Technica : Qu’est-ce que représente de savoir que tes recherches ont été sélectionnées pour l’ISMIR Conference de novembre prochain ? Qu’attends-tu de cet événement ?
ISMIR est une des grandes conférences pour la recherche en IA et musique, je suis donc très heureux d’avoir un article premier auteur accepté, surtout en première année de thèse. J’ai hâte de pouvoir prendre le pouls en personne sur les idées qu’ont les chercheurs de cette communauté, et ce sera aussi l’occasion pour moi de retrouver des collègues croisés lors de précédentes expériences. J’ai aussi bien évidemment hâte de confronter mes résultats au regard d’autres chercheurs de mon domaine: ils me feront, j'espère, des retours pointilleux qui mèneront à d’autres idées de recherche.
Technica : Dans ta description sur Linkedin, tu écris « i aspire to marry the creativity and technicity of music with the creativity and technicity of AI to support artists and engineers if the music industry! » L’IA est-elle pour toi un levier de créativité alors qu’on lui reproche souvent de standardiser la création ?
C’est un sujet complexe sur lequel je ne me permettrais pas d’avoir un avis tranché. D’une part, une IA qui génère de A à Z une musique entière serait antinomique à la créativité, et pourtant c’est un domaine de recherche en pleine floraison. J’aurais tendance à dire que hors cas spécifiques, ce cas d’usage ne générerait pas beaucoup d'intérêt de la part de potentiels consommateurs. Quand bien même, un tel système serait néfaste pour certains petits artistes qui perdraient une part du marché de création de la musique qui n’est pas destinée uniquement au streaming.
D’autre part, considérer les IA génératives uniquement dans le contexte de ce cas d’usage (qui est celui qui mène à une standardisation de la créativité) est un point de vue relativement étroit, bien que légitime et venant d’une question de société très contemporaine. l’IA peut intervenir à de nombreux endroits dans le processus créatif en amont d’une musique finie, notamment de manière granulaire dans le processus de performance, de production, de mix, d’exploration ou de génération de samples, etc.
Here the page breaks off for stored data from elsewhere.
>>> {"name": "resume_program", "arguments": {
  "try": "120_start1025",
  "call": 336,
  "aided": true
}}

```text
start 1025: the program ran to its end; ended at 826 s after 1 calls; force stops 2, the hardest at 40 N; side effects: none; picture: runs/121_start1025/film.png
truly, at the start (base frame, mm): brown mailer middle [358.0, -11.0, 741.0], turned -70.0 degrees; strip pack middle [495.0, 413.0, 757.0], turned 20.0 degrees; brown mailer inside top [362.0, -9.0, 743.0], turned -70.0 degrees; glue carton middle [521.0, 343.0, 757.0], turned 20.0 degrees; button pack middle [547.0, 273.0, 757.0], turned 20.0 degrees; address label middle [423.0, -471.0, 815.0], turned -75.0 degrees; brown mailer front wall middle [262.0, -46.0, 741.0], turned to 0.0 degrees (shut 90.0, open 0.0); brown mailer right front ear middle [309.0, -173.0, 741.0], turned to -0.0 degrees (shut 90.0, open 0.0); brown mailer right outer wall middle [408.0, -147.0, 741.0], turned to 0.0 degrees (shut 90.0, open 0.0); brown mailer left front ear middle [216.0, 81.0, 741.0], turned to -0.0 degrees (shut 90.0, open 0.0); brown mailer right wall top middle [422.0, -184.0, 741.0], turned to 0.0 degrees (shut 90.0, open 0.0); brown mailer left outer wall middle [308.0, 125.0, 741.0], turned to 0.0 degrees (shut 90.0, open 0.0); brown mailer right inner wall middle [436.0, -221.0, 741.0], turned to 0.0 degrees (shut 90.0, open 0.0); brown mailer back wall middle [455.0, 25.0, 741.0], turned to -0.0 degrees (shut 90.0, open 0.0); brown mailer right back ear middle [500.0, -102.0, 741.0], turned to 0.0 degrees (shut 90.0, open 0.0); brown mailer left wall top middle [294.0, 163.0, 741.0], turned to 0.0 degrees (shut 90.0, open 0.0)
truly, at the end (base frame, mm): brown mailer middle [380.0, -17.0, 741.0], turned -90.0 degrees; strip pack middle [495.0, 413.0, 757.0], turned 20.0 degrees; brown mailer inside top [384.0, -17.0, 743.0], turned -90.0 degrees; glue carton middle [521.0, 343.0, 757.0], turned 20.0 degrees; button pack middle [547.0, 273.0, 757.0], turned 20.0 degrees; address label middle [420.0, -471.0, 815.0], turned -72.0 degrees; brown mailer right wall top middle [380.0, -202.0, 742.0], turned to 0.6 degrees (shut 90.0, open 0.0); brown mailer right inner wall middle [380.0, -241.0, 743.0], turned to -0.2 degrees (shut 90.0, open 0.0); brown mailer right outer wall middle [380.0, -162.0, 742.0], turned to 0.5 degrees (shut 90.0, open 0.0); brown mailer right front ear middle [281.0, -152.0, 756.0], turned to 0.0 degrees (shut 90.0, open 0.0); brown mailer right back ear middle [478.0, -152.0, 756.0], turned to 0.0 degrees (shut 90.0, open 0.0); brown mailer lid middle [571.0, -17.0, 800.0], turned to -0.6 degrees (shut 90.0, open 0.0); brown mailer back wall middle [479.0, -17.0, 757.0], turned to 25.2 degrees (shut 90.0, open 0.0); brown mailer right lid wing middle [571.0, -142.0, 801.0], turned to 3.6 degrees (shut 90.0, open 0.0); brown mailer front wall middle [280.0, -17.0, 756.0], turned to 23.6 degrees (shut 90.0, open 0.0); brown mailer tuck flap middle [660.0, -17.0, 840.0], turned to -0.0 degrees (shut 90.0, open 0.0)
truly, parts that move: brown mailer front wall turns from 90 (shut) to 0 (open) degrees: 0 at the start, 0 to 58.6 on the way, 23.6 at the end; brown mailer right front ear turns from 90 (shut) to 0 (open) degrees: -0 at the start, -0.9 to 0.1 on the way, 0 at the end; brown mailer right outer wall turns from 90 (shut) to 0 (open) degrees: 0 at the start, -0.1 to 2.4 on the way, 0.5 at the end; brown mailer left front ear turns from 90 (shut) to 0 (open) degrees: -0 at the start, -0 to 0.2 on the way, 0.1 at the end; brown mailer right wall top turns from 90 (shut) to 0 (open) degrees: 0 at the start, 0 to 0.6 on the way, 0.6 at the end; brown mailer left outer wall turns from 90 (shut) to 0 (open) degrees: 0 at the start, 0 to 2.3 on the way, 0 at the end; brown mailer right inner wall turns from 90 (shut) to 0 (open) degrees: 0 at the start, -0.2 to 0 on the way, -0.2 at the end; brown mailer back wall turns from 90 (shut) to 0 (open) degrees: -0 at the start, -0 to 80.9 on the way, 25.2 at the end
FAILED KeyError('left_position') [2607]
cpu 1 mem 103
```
Ce sont ces cas d’usage qui sont pour moi catalystes de créativité, que les artistes utiliseront (et utilisent déjà), et qui porteront la musique vers de nouveaux horizons (à l'image des premiers synthétiseurs ou consoles de mix digitales). Sans parler d’autres cas d’usage tels que la recherche, la recommandation ou l’analyse qui n’ont rien de génératif.
Le plus important à mes yeux est de rémunérer et attribuer justement les artistes dont la musique est utilisée pour entraîner les modèles que nous améliorons au quotidien dans mon domaine et qui seront utilisés à des fins commerciales. Je ne suis pas apte à proposer une idée concrète pour un tel système, mais les considérations éthiques et légales doivent évoluer de pair avec les systèmes d’IA - et pas les rattraper.